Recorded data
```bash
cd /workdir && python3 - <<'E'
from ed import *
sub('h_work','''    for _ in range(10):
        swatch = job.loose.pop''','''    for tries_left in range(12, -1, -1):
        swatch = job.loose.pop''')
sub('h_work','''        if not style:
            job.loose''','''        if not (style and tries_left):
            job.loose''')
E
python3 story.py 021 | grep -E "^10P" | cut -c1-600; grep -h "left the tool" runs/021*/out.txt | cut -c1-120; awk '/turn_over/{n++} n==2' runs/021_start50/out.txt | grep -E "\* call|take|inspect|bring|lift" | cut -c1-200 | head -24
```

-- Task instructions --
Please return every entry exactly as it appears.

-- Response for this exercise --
```bash
cd /workdir && python3 - <<'E'
from ed import *
sub('h_work','''    for _ in range(10):
        swatch = job.loose.pop''','''    for tries_left in range(12, -1, -1):
        swatch = job.loose.pop''')
sub('h_work','''        if not style:
            job.loose''','''        if not (style and tries_left):
            job.loose''')
E
python3 story.py 021 | grep -E "^10P" | cut -c1-600; grep -h "left the tool" runs/021*/out.txt | cut -c1-120; awk '/turn_over/{n++} n==2' runs/021_start50/out.txt | grep -E "\* call|take|inspect|bring|lift" | cut -c1-200 | head -24
```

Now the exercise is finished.